Antonio Manca firma “La sposa”

Serena Rossi

Torna su Raiuno la fiction che ha fatto il pieno di ascolti, tra gli autori lo sceneggiatore sassarese

SASSARI. Dopo il pieno di ascolti all’esordio, circa 6 milioni di spettatori pari quasi al 27 per cento di share, “La sposa” torna con l’attesa seconda puntata delle tre previste e articolate con due episodi ciascuna. Dietro il successo della nuova fiction di Raiuno c’è anche la penna del sassarese Antonio Manca che firma la sceneggiatura insieme a Valia Santella ed Eleonora Cimpanelli. Coprodotta da Rai Fiction ed Endemol Shine Italy con la regia di Giacomo Campiotti, “La sposa” ha come protagonista Serena Rossi.

È lei Maria, una giovane calabrese che negli anni Sessanta per salvare la famiglia dall’indigenza decide di accettare il matrimonio per procura voluto dal rude agricoltore vicentino Vittorio Bassi interpretato da Maurizio Donadoni. Giunta all’altare, però, Maria scopre che non sposerà Vittorio, ma suo nipote Italo, (Giorgio Marchesi). E arrivata al Nord scopre che deve fare i conti con una realtà ostile, dovuta al suo essere meridionale e donna, al duro lavoro nei campi, al rifiuto dello stesso Italo ancora troppo sconvolto dalla misteriosa scomparsa della prima moglie e padre di un bambino, Italo, chiuso in se stesso e soggetto a crisi epilettiche.

Antonio Manca

Nonostante questo contesto così difficile Maria non si lascia andare. Resiliente e generosa, cerca un modo per migliorare la vita di tutti, rendere la casa dove vive più accogliente, le persone con cui abita migliori e si batte anche per i diritti delle lavoratrici. L’emancipazione femminile, la parità di genere e il rispetto delle differenze socio-culturali sono così tra i temi toccati dalla fiction che ha riscosso subito un bel successo di spettatori, ma sollevato anche delle polemiche da parte di chi ci ha visto un racconto distorto, carico di stereotipi ridicolizzanti.

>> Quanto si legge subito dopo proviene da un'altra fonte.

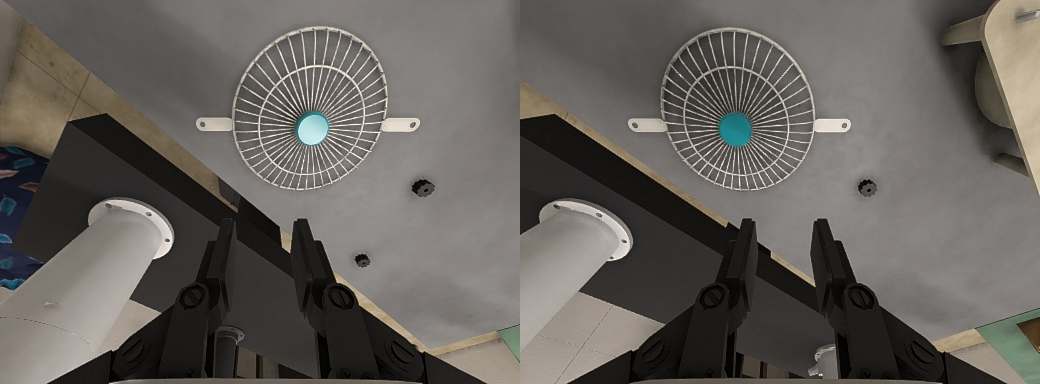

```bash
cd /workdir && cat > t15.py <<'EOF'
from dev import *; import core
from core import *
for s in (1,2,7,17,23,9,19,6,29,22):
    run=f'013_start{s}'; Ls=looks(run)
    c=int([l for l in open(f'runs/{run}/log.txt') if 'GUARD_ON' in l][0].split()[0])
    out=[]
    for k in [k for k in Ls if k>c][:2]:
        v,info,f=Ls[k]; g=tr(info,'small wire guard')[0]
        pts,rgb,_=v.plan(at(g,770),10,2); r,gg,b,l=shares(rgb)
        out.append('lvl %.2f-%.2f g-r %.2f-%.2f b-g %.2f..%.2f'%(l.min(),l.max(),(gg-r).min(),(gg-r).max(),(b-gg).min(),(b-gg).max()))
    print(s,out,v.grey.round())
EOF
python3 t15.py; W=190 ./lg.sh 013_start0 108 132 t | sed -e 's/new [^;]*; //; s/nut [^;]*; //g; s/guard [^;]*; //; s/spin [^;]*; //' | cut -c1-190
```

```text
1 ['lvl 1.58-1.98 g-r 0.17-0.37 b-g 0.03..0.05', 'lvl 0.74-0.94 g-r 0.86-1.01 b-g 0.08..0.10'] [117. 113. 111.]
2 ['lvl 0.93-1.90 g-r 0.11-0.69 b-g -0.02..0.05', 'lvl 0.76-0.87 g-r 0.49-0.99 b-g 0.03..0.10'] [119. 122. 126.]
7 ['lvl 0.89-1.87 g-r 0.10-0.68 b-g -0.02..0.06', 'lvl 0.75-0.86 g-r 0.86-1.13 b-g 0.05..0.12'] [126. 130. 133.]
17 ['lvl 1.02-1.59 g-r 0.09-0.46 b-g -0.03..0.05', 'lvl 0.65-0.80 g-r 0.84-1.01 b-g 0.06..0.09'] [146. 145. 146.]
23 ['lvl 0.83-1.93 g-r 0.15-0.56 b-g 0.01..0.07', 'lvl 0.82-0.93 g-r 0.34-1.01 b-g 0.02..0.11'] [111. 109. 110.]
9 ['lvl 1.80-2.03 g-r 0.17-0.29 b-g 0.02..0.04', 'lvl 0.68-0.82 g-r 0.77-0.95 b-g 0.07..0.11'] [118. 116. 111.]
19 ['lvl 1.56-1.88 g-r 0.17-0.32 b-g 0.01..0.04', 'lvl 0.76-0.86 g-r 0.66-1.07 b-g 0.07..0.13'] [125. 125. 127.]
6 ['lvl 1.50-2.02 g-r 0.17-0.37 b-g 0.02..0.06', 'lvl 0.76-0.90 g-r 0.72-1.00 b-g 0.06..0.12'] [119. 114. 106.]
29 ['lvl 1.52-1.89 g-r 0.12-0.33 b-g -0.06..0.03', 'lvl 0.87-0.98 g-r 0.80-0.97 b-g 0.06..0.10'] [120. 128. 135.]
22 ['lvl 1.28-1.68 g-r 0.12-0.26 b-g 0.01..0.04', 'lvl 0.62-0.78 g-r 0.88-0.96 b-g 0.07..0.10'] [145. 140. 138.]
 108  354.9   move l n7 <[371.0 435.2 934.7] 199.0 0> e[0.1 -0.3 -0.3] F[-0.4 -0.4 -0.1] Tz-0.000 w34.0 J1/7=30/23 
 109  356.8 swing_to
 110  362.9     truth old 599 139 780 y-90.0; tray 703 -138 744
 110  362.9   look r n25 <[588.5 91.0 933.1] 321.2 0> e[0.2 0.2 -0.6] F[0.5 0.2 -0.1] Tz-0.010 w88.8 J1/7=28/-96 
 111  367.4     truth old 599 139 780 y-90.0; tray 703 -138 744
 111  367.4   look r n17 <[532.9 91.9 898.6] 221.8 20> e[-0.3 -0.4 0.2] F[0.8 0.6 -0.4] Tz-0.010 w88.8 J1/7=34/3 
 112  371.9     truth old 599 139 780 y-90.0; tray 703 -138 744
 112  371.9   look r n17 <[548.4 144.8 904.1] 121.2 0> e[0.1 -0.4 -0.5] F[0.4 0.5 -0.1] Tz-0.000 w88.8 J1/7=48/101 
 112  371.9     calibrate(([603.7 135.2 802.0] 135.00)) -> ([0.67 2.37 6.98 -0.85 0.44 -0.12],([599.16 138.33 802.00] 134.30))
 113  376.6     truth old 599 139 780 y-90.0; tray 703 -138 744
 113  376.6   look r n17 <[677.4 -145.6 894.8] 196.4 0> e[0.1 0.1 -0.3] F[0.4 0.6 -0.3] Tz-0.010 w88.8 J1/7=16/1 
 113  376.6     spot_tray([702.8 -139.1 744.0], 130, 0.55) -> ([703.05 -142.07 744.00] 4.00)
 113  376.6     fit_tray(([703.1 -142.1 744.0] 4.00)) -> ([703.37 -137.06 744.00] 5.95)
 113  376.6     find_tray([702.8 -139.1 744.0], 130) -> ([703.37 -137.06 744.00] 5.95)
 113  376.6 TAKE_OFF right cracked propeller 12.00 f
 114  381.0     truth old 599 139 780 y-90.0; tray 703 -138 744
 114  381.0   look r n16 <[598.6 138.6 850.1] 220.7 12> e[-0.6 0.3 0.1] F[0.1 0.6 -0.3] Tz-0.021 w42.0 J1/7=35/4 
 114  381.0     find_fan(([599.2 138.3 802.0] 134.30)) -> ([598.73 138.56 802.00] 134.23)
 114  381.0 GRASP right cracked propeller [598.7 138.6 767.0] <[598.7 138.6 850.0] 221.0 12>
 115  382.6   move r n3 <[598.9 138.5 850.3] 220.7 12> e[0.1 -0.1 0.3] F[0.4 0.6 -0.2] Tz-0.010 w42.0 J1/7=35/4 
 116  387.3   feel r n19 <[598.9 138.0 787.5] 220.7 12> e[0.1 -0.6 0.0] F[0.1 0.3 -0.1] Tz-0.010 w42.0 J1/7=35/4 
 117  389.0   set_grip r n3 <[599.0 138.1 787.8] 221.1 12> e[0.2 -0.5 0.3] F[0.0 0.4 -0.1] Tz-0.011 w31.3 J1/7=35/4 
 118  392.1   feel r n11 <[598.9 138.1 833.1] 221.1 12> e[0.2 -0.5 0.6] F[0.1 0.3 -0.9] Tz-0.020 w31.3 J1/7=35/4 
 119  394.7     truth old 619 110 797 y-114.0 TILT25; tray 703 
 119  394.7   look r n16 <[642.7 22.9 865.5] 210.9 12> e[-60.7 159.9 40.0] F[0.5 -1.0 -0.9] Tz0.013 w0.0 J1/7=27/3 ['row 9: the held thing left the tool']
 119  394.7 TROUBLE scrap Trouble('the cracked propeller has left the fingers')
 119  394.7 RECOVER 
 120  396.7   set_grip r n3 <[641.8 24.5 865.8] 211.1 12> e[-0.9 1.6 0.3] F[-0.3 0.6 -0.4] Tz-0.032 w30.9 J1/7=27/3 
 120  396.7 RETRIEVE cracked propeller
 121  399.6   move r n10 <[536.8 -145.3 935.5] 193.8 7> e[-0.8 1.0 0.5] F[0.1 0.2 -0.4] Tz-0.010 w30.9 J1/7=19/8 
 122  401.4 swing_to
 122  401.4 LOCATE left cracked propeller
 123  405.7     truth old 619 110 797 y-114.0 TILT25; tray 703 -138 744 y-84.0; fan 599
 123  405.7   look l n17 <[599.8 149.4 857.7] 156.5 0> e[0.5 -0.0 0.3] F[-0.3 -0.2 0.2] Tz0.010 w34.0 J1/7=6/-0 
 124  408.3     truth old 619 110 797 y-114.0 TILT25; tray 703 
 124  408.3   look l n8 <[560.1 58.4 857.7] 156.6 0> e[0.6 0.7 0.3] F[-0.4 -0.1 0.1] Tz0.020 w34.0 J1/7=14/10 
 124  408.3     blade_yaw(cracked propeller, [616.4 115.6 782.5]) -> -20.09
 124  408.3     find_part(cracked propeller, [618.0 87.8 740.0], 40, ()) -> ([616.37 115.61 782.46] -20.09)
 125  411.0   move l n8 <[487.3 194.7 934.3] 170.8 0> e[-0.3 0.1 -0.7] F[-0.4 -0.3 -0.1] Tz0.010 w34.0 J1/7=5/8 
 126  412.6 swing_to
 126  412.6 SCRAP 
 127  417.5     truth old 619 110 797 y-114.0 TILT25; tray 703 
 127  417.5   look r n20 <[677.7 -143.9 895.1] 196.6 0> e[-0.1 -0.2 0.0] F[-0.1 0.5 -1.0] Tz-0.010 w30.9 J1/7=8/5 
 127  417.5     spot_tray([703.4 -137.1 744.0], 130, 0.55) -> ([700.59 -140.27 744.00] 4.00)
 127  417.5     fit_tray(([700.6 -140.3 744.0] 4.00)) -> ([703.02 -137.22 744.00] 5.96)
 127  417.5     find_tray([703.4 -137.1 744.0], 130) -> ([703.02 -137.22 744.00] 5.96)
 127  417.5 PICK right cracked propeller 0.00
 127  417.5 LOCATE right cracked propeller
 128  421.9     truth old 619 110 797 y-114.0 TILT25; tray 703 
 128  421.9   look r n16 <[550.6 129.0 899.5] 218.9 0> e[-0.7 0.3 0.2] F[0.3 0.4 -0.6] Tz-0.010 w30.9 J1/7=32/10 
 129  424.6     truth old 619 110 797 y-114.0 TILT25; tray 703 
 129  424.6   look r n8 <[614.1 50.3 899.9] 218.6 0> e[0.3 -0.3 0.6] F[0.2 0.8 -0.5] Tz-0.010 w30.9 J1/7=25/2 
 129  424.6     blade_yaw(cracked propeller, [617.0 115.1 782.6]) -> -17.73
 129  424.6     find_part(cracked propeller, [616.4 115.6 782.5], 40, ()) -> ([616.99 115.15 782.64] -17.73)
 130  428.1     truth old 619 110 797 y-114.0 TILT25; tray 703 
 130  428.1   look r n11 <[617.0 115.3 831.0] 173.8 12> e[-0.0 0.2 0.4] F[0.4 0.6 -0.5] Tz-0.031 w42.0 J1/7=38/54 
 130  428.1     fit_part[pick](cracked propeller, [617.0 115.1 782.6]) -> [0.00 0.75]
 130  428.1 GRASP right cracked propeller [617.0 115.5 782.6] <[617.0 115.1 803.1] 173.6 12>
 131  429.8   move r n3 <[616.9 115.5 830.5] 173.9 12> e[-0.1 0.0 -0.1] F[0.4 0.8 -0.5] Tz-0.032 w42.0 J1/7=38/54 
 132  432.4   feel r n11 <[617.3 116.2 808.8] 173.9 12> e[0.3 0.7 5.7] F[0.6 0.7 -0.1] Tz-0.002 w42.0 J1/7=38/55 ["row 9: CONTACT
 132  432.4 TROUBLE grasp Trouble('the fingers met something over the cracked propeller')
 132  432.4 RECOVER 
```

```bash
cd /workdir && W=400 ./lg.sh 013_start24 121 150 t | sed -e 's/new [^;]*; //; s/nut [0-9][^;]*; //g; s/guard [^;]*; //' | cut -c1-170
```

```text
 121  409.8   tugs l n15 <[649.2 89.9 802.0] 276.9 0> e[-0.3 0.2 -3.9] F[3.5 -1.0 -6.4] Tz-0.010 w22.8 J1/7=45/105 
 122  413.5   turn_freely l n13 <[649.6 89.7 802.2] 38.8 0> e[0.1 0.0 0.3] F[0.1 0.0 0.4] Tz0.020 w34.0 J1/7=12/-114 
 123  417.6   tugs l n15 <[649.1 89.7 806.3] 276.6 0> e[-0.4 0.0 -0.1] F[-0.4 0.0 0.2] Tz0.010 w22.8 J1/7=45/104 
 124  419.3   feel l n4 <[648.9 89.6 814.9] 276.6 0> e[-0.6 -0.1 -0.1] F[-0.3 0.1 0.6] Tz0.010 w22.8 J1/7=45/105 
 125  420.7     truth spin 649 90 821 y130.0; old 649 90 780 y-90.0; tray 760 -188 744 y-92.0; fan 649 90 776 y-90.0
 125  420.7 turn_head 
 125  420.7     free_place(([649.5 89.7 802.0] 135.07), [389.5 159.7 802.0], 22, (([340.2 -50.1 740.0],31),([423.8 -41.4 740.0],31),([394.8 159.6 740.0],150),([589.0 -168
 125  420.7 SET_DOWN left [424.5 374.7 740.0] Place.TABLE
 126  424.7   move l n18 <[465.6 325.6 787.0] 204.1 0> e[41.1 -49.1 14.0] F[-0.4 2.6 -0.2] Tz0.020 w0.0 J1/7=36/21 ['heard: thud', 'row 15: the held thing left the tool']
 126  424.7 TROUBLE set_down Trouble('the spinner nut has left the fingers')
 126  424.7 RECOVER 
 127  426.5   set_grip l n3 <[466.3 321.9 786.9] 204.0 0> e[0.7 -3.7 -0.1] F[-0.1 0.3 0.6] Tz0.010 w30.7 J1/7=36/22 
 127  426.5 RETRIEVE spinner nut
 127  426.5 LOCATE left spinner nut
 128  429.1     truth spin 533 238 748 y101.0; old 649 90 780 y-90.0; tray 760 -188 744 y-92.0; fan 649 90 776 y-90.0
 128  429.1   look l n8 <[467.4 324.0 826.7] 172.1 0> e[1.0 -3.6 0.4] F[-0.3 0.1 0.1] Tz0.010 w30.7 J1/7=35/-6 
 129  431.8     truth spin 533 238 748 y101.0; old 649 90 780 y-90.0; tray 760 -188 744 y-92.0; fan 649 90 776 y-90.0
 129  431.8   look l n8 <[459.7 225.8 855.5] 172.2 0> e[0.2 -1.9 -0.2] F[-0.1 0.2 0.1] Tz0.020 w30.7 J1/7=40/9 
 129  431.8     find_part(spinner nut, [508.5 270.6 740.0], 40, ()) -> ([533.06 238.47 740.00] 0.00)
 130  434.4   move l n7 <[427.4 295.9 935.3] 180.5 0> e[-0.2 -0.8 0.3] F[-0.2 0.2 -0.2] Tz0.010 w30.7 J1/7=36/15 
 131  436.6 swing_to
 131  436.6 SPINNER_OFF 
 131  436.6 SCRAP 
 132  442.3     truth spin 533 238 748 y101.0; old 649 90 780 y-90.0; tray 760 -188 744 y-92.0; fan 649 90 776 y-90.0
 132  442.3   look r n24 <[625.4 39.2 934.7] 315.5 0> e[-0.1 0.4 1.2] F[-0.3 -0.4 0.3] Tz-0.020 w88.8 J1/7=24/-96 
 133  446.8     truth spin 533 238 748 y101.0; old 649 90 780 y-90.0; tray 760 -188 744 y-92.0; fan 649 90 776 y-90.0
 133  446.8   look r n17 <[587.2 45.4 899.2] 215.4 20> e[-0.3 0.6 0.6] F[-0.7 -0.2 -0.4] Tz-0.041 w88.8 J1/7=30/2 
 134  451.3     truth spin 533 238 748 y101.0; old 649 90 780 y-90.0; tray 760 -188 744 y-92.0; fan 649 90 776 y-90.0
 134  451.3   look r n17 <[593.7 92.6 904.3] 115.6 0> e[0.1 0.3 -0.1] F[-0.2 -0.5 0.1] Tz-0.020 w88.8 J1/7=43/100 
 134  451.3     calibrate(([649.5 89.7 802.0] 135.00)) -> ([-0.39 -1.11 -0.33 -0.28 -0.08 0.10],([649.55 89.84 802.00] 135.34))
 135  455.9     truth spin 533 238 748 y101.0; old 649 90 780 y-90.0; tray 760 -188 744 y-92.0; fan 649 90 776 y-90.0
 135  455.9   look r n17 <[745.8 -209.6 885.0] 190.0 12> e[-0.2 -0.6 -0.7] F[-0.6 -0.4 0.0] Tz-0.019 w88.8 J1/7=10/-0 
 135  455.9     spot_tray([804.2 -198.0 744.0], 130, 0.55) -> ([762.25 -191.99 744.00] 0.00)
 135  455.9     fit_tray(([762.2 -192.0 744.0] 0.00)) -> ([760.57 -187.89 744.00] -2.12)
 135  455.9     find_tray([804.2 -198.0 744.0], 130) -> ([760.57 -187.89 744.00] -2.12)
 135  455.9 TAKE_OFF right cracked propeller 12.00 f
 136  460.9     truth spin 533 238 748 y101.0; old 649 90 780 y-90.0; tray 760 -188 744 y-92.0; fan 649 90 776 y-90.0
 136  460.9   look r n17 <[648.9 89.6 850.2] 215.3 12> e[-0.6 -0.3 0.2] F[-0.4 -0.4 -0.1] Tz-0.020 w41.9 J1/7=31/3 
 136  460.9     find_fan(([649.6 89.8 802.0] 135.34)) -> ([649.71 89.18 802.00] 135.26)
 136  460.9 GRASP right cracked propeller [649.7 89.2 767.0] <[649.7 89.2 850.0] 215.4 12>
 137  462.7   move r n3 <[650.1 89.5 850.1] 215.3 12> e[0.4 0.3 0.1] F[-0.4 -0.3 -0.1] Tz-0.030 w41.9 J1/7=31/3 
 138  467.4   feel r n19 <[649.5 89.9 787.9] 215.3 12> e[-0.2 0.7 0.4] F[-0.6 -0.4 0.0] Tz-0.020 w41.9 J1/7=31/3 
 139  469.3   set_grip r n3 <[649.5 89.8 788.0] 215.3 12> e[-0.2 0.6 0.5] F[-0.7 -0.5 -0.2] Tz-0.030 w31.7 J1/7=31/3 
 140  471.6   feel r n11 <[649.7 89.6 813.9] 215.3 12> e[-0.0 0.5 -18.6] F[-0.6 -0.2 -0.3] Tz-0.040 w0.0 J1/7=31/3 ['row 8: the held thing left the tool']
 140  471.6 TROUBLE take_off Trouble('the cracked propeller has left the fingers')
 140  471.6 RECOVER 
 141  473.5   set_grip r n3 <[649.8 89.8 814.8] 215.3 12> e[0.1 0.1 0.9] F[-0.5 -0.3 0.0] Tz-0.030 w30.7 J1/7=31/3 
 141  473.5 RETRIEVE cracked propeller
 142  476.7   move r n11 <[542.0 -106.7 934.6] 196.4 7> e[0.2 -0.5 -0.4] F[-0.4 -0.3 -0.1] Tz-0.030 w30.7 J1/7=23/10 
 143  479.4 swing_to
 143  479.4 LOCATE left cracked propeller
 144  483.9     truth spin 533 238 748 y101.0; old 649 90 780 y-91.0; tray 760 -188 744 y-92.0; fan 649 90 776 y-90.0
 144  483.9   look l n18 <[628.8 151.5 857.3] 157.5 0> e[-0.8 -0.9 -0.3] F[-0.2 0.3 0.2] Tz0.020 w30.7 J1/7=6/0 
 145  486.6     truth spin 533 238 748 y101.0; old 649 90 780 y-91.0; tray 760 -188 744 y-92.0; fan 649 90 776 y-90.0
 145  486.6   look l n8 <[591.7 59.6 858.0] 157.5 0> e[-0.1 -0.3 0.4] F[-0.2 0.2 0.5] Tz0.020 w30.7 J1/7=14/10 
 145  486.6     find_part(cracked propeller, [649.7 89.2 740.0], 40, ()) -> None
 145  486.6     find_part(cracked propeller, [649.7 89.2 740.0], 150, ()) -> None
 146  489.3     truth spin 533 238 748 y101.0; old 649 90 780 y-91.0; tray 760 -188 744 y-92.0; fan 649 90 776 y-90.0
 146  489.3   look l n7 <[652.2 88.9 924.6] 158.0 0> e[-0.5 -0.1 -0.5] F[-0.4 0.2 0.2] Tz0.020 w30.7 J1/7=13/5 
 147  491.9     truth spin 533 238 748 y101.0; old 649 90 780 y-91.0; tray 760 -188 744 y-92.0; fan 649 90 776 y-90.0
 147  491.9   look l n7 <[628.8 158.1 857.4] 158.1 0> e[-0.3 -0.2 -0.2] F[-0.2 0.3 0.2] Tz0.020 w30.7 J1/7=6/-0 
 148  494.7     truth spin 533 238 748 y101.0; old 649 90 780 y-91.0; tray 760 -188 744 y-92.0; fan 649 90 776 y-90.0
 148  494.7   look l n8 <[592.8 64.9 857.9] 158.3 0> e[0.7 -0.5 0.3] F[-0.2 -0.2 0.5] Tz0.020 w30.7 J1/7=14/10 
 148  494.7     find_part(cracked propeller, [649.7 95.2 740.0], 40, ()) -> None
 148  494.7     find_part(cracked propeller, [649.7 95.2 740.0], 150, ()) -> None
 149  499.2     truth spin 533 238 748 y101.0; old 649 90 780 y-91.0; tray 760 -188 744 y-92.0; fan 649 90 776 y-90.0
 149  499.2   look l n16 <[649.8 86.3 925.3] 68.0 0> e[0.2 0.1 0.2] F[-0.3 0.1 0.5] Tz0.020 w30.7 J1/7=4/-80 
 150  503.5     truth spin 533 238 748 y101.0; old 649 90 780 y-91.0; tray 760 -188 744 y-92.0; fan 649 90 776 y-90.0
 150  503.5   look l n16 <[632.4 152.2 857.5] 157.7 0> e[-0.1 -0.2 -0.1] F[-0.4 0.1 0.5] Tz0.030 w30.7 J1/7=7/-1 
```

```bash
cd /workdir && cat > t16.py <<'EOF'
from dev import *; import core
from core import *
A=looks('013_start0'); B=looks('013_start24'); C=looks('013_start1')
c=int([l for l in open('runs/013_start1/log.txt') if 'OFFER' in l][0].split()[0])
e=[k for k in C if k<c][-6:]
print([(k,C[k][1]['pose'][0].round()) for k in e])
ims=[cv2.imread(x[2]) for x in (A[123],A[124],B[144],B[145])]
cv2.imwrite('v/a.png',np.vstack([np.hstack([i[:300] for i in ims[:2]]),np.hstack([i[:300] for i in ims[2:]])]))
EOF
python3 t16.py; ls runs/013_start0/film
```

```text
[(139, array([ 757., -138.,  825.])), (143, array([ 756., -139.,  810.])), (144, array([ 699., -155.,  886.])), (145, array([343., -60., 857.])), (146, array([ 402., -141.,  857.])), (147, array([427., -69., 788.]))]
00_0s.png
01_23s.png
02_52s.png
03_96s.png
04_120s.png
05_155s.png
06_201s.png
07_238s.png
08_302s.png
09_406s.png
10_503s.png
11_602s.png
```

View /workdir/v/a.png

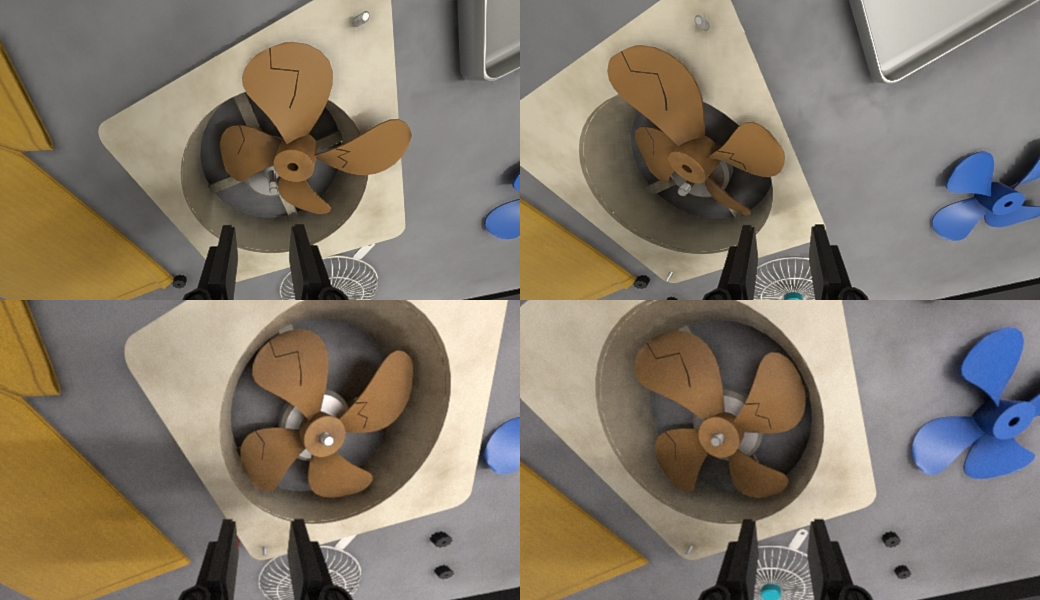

In particolare, a livello istituzionale, si è fatto sentire il Presidente del Consiglio del Veneto, il leghista Roberto Ciambetti, secondo il quale la fiction è un falso storico e nuoce al racconto di una tragedia vissuta da molte italiane: «Pensare a un matrimonio per procura a fine anni Sessanta di una giovane calabrese con un ricco ma rozzo discendente di un agricoltore vicentino è, a dir poco, un azzardo se non una provocazione senza senso e lontanissima dalla realtà storica».

Al di là di là di certe polemiche “La sposa” si prepara ad affrontare stasera una nuova prova del pubblico, cercando di mantenere gli ottimi ascolti raggiunti nel debutto di domenica scorsa che hanno dato soddisfazioni agli autori tra i quali figura lo sceneggiatore Antonio Manca. Nato a Sassari, si è formato a Roma al Centro sperimentale di cinematografia. Tra i suoi lavori per il cinema da segnalare “La ragazza del mondo”, film diretto da Marco Danieli con protagonisti Sara Serraiocco e Michele Riondino, e “Sole”, regia di Carlo Sironi, premiato come miglior rivelazione agli European Film Awards del 2020. Per la televisione ha scritto la miniserie “Tango per la libertà”, prodotta dalla Compagnia Leone Cinematografica per Raiuno, con regia di Alberto Negrin.